McHENRY – From the outside looking in, it seemed like the perfect childhood: loving parents, two sisters, a safe neighborhood, good schools.
In Daisy Scouts, Erin Merryn met another youngster named Ashley, and the two became best friends, having sleepovers and playing in Ashley’s life-size dollhouse for hours.
Behind closed doors, however, Merryn’s life was much darker.
From ages 6 to 8, she was sexually abused by her friend’s live-in uncle. She recalled one particularly horrifying night when she, Ashley and another friend slept over, and the uncle raped them, one by one.
“At that age, I didn’t know how to put into words what had happened,” Merryn said. “I didn’t know what sex was; I didn’t know what rape was.”
This lack of education is what Merryn, 26, has made her life’s work to reverse.
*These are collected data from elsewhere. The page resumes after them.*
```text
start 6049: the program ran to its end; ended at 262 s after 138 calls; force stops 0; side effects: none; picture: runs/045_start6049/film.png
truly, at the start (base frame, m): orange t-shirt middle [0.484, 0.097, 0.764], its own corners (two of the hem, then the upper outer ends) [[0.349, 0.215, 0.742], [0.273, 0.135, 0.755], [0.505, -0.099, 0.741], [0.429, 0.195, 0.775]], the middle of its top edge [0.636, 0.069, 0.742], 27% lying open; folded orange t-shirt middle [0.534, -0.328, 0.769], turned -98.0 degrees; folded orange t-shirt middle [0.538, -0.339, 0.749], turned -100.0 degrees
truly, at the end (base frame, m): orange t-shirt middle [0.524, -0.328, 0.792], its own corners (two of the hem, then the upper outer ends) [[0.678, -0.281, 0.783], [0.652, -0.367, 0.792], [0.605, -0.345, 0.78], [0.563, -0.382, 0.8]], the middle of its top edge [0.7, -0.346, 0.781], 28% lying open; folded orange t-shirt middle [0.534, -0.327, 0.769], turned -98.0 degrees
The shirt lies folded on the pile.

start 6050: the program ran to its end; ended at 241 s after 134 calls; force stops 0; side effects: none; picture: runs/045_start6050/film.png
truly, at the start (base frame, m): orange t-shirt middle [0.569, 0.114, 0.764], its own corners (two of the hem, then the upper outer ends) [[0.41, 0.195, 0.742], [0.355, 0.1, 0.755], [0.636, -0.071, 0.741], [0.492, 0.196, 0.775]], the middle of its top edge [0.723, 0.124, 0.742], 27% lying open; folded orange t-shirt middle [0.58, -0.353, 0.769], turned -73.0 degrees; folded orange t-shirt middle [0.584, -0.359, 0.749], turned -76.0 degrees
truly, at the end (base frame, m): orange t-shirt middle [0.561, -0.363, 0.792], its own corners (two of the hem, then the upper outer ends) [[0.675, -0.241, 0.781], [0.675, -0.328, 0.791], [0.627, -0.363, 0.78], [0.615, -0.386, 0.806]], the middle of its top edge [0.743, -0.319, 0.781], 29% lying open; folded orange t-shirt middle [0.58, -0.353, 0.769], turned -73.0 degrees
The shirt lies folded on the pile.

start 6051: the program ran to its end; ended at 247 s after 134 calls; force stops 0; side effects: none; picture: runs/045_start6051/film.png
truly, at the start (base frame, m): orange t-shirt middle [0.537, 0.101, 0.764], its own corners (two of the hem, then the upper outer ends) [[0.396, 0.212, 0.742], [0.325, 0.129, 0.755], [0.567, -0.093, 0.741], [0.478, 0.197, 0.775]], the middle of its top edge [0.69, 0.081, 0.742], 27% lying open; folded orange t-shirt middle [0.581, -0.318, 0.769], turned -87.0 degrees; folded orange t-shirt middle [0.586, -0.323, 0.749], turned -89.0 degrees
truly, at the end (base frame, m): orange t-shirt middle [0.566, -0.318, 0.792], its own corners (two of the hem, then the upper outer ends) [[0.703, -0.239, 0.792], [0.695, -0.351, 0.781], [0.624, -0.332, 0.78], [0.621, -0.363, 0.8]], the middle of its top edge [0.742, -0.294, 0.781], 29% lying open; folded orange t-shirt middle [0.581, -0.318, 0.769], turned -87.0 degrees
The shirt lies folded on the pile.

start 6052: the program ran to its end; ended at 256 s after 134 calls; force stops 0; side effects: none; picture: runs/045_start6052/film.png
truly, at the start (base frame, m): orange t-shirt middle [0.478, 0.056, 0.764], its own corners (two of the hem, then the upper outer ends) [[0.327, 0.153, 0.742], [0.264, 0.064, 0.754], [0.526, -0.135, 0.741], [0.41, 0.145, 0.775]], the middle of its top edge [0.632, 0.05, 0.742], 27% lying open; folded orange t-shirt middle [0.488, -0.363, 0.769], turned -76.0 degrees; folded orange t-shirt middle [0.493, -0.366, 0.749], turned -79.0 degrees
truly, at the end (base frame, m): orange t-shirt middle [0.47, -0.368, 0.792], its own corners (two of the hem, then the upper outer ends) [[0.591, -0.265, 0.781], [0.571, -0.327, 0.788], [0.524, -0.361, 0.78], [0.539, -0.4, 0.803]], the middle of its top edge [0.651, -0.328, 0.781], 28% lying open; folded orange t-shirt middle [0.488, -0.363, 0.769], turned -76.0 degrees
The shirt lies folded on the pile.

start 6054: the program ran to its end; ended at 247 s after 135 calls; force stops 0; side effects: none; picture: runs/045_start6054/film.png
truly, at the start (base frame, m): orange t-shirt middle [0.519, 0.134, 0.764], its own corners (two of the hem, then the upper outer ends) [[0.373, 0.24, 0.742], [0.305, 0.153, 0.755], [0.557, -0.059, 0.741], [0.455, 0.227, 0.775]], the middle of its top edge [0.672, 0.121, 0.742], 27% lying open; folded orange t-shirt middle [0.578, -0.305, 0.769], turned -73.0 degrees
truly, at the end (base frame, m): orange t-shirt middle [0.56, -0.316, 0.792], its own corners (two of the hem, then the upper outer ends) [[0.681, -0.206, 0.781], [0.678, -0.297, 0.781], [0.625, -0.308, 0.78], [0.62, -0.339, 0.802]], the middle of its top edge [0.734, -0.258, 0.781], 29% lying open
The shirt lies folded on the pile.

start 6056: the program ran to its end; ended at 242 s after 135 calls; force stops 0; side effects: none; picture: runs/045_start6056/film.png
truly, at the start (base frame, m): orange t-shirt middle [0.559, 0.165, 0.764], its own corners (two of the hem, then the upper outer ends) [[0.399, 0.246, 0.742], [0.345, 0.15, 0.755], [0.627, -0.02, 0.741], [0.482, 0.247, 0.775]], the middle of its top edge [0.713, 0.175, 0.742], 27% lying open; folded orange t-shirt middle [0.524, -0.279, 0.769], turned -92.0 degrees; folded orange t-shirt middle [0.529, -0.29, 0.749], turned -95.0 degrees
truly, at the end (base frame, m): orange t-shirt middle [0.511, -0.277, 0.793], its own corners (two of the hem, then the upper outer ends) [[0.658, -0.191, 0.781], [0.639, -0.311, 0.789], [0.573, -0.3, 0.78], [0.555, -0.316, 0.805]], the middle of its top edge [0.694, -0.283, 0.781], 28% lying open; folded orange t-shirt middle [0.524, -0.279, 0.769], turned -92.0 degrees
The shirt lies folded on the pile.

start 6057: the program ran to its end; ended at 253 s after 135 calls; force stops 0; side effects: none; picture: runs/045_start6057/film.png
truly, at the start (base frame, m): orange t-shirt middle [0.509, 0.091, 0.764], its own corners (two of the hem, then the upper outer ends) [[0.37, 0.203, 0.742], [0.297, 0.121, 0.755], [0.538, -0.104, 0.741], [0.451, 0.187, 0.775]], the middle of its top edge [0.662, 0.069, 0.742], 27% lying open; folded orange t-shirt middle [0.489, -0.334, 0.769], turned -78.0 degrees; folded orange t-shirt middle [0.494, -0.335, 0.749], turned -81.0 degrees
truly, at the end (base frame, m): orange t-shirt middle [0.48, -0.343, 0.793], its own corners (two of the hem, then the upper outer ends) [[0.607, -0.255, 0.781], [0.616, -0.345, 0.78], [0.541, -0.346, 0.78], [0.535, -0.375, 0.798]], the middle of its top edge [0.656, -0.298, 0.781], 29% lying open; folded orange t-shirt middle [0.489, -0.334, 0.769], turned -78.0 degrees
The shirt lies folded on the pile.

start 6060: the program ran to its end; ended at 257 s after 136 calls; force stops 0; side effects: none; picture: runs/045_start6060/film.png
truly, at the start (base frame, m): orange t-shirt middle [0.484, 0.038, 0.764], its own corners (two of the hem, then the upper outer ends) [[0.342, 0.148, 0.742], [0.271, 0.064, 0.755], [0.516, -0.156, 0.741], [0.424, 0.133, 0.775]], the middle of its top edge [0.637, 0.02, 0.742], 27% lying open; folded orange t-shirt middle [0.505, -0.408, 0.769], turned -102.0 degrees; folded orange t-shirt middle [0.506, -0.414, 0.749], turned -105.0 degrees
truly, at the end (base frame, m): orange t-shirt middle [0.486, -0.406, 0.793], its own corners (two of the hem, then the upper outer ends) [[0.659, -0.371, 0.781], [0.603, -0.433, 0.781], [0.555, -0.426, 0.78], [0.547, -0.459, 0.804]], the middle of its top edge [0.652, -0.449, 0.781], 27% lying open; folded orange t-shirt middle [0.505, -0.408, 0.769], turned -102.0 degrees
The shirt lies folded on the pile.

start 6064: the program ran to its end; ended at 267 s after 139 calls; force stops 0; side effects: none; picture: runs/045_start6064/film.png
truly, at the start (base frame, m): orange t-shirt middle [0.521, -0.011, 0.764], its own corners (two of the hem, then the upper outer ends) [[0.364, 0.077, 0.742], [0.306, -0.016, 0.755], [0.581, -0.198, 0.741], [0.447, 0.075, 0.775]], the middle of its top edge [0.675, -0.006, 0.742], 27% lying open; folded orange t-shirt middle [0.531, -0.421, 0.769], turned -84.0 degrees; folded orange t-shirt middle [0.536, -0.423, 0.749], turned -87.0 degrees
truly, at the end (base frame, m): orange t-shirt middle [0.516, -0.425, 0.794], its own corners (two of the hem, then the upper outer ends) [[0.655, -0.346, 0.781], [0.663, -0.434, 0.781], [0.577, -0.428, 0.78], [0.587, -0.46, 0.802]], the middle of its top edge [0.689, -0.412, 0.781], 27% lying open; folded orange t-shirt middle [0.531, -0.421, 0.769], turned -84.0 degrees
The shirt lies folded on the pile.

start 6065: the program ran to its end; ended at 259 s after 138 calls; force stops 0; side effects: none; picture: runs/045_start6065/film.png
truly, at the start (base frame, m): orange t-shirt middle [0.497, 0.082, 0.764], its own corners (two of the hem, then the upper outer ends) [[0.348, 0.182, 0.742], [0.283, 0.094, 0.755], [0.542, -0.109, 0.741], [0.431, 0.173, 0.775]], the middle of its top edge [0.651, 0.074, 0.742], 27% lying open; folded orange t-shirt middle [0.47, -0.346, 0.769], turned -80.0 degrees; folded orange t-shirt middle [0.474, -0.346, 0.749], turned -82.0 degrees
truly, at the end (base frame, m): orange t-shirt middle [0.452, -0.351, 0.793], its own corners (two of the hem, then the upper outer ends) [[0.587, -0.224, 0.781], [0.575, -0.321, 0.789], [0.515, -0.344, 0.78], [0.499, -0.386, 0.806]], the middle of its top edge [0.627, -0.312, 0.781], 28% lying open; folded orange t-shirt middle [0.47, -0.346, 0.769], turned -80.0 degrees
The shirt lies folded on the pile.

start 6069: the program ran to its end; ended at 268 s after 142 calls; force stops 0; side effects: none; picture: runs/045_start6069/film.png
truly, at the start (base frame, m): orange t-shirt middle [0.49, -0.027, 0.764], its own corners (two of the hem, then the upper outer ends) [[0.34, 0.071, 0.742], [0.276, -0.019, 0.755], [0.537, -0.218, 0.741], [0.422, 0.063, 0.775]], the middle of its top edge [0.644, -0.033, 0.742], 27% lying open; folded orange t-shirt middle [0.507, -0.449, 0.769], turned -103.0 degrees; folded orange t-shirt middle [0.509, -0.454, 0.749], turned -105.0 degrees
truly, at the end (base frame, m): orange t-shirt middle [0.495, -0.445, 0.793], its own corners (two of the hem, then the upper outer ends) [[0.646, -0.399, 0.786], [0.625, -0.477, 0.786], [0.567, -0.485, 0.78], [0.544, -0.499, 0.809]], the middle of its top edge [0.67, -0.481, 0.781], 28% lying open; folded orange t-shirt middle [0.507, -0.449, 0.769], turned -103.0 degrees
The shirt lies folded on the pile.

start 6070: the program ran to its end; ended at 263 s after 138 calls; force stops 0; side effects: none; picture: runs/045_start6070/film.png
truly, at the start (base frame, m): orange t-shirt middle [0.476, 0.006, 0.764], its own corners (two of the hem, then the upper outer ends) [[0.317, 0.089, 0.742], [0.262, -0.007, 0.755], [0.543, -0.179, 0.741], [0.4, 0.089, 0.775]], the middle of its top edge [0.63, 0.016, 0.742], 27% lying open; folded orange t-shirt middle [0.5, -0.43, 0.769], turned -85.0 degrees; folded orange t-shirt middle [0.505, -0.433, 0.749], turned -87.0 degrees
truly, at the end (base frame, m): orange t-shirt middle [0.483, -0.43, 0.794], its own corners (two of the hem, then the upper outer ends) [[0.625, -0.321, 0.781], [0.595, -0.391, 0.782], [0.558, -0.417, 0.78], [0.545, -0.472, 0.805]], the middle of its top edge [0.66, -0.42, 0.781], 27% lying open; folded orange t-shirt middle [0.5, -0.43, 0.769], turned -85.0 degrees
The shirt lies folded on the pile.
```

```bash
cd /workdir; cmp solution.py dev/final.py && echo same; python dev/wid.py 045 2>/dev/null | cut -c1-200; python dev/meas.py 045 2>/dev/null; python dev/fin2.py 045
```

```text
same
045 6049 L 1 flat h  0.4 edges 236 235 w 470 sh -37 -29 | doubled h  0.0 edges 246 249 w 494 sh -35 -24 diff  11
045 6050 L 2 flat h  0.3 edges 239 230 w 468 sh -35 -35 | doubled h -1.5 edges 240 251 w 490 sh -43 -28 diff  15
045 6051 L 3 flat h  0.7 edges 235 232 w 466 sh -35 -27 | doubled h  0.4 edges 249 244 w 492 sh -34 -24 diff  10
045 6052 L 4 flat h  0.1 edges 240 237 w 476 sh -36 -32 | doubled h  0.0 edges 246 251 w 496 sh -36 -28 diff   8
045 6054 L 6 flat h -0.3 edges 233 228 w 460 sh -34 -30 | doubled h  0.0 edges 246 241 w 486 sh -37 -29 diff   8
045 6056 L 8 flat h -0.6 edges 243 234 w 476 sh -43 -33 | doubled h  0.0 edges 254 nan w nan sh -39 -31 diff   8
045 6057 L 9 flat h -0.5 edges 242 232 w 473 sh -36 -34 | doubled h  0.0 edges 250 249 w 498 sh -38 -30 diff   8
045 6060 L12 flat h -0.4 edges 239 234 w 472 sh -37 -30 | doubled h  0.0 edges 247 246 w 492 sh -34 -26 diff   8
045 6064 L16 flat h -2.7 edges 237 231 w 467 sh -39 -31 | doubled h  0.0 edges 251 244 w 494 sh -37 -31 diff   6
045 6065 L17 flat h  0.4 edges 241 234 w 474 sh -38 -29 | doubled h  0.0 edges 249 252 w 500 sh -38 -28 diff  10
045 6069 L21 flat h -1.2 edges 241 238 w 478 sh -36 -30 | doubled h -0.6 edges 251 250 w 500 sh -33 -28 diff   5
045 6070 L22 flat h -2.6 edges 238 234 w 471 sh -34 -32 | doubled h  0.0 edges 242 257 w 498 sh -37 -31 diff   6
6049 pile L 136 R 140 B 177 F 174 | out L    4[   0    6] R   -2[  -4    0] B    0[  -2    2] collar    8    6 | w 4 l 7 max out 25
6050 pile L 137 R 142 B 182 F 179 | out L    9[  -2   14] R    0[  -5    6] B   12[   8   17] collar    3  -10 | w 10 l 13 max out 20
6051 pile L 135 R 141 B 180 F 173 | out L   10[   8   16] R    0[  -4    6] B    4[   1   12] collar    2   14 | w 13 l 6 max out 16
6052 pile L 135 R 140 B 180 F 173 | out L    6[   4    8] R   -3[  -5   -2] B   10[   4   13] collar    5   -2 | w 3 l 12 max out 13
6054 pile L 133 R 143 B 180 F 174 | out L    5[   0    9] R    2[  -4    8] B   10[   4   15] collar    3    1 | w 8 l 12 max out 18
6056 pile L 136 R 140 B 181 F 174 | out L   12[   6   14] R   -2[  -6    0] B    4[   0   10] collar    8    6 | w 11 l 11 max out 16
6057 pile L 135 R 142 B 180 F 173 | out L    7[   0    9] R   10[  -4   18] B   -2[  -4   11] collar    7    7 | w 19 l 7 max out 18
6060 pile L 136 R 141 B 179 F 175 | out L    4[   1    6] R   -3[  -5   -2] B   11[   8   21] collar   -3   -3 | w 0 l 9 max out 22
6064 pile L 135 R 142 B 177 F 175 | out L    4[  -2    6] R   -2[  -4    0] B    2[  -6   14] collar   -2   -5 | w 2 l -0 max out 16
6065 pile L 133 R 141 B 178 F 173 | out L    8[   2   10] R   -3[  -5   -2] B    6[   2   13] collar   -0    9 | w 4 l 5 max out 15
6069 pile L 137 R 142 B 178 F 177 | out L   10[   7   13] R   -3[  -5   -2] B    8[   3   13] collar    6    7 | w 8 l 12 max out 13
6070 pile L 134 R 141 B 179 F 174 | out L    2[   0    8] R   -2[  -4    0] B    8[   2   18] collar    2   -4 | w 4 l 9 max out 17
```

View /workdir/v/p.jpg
She spoke about her mission and her message at an in-service training event co-sponsored by the Human Service Network for McHenry County and 22nd Judicial Circuit Family Violence Coordinating Council on Tuesday morning at the Shah Center in McHenry. Ninety-five attendees from agencies such as the Mental Health Board and Child Advocacy Center, faith-based groups and private counselors were in attendance.
For many years, Merryn has worked to raise sexual abuse awareness, and it was her work that gave impetus to the creation and passage of Erin’s Law, which was signed by Gov. Pat Quinn on Feb. 14.
The law mandates that Illinois schools provide age-appropriate curriculum on sexual abuse for students in kindergarten through fifth grade.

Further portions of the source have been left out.